The whole idea of owning a home was quickly becoming less appealing.  By this time Colorforms had sold a lot of Outer Space Men.  And we were well on the way to paying back the money they had advanced me, over the previous several years.  There was no reason to believe that sales would slow down as dramatically as they did.  But, once man had landed on the moon, and found that there was nothing there, it soon became an often repeated catch phrase, throughout the toy industry that “Space was a dirty word!” 

         
Meanwhile, the Second Series models were complete, and had been sent to Hong Kong to be made into the real thing.  But it was not too late to change the name, as the packages had not been created yet.  So, rather than calling them, the Outer Space Men Series II, we came up with the name, “World of the Future” So lame!  But God forbid, we should use that expression of profanity: “Outer Space.”  Thus, with Christmas on the way, life still seemed pretty much OK.  The Outer Space Men had sold so well that, throughout New York and New Jersey, all the racks were empty.  Thank God, a new shipment was on the way!  Meanwhile, the ad continued on TV, along with a second one, that was far more elaborate.   And then, a dock strike struck!

         
This unpredictable twist of Fate put a halt to everything!  The boat, carrying the Outer Space Men languished on the ocean, for the next four months.  All through the Christmas season, while the TV ads continued, and children by the thousands asked Santa Claus for Outer Space Men, they were nowhere to be seen.
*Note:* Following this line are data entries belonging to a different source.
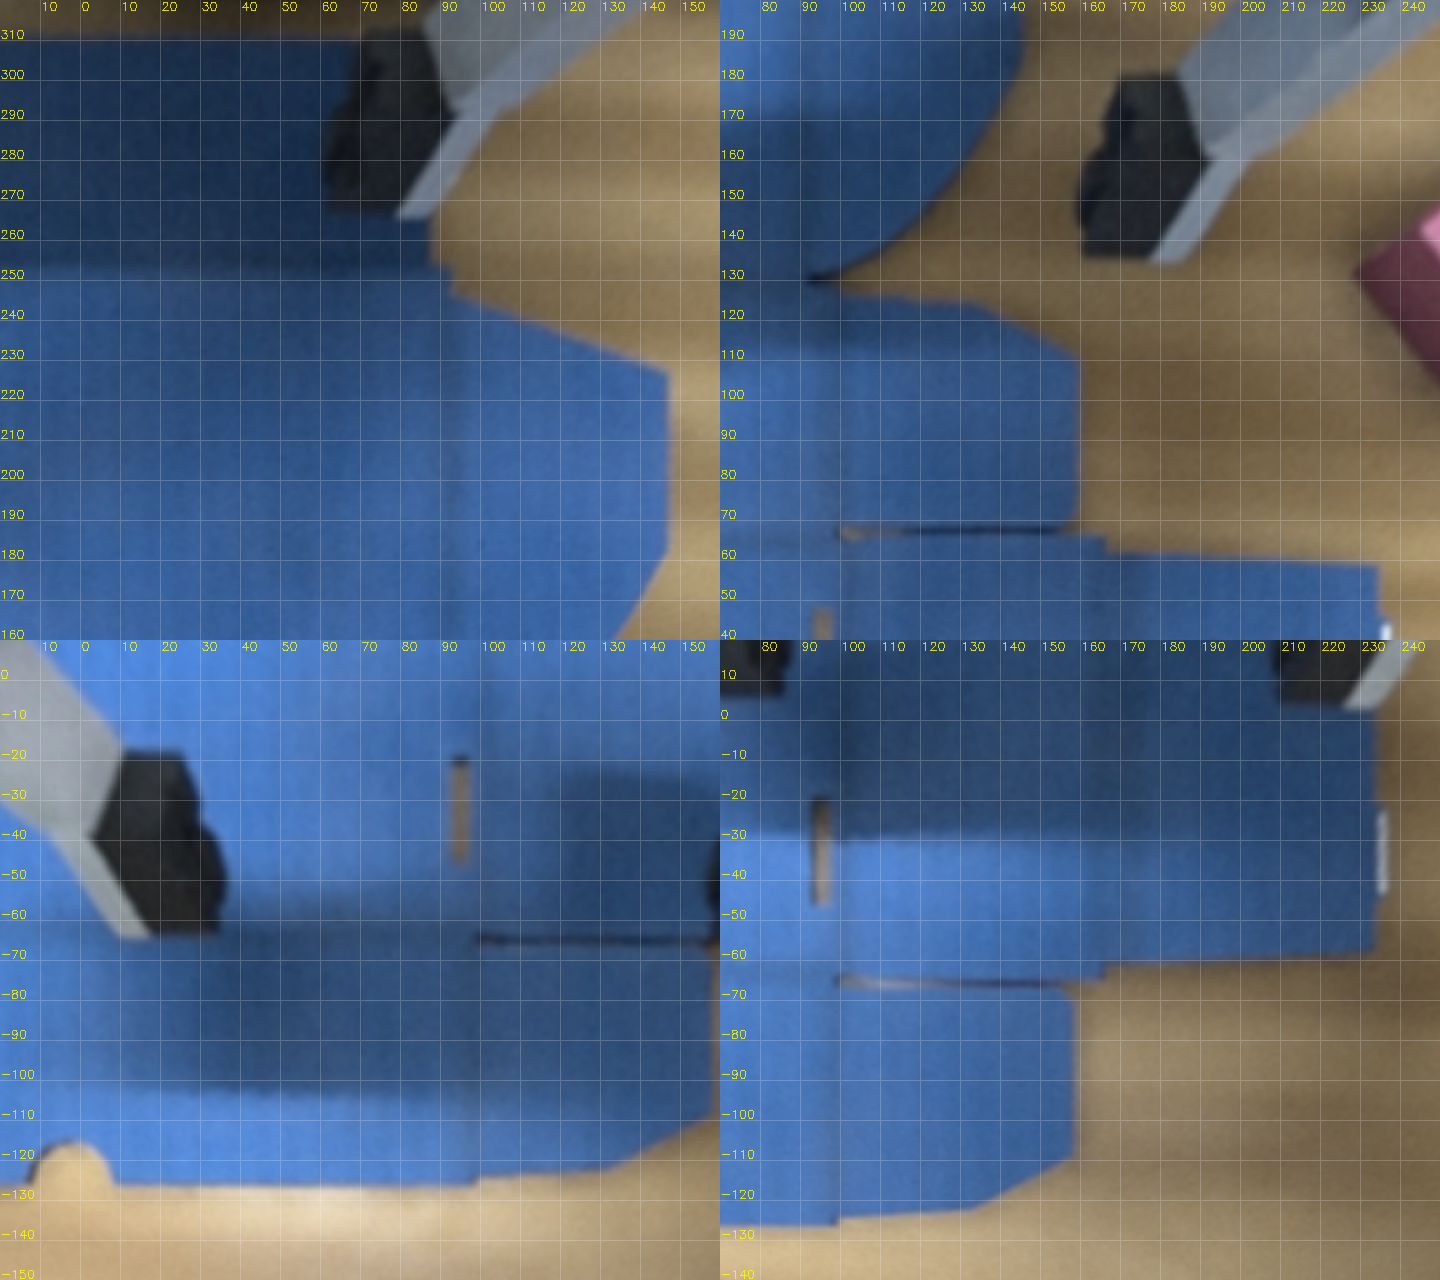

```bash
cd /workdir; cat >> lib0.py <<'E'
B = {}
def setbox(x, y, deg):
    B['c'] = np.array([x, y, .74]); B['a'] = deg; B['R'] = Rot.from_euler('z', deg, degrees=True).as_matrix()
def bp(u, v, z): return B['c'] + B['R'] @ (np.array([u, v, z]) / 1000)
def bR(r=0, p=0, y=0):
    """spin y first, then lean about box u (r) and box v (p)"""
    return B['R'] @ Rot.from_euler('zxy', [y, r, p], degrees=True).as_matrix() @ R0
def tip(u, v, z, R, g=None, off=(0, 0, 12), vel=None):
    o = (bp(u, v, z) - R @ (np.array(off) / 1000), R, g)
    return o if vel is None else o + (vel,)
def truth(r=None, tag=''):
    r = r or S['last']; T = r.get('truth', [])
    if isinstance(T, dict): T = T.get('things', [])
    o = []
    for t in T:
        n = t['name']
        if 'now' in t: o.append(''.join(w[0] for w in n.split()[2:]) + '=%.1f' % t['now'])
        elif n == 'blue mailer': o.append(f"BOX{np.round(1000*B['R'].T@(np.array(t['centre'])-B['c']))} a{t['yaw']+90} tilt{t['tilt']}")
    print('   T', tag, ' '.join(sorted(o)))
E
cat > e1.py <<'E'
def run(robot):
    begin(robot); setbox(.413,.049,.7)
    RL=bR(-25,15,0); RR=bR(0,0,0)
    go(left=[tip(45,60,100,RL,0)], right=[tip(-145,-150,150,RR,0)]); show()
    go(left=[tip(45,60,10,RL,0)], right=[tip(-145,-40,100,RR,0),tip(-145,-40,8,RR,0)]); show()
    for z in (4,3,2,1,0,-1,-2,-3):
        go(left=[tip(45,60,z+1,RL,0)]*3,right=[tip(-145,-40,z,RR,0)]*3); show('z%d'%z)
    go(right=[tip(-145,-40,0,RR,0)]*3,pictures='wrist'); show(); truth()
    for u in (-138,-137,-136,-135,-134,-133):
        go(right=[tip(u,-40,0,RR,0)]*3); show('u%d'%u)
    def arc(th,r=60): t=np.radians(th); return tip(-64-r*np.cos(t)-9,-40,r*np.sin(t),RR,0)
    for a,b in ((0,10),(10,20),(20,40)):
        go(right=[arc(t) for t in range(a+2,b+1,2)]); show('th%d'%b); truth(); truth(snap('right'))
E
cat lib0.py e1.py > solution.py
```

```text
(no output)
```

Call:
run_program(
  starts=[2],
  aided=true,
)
Up till then, there had been a million dollars’ worth of Outer Space Men sold.  This meant that once the thirty-five thousand that I owed was deducted from the five percent royalty, there would be fifteen thousand dollars left to use as a down payment on a home.  And not realizing the full impact that the dock strike was to inflict upon the future of the Outer Space Men and the World of the Future, as well, we continued to consider the possibility of a house.  Admittedly, we did this with less enthusiasm than before.  Our unrewarded efforts, up till then, had acquainted us with just enough reality to cool our quest considerably.

        
Autumn in the City was particularly nice that year.  Therefore, on many weekends, we didn’t bother to get the car from the garage.  Instead, we enjoyed visiting some of our favorite places in the city, once again.  High on the list of locations that we loved was the Central Park Children’s Zoo.  Now, Eunice and Samantha would introduce Alexandra to it too.  Here they are on Noah’s Ark, little realizing that, any day, their future was about to change.  And they were, perhaps, waving farewell to the past.
          And so, a lovely autumn day was ending.  The late November sun was setting.  Another Christmas in New York was on its way.  We had no idea, then, that this one would be our last.  Nor did we expect that before the coming holiday arrived, we would discover the single unique place on Earth where we would spend the remainder of our lives.  The Ship of Destiny would soon set sail upon uncharted seas, and although, we didn’t know it yet, these were our final days in NYC.
          The toys were flying off the shelves.  Well, flying off the special rotating racks that Colorforms supplied with large enough orders.  Each rack had a two-sided die cut topper based on the window poster, which also came with every order.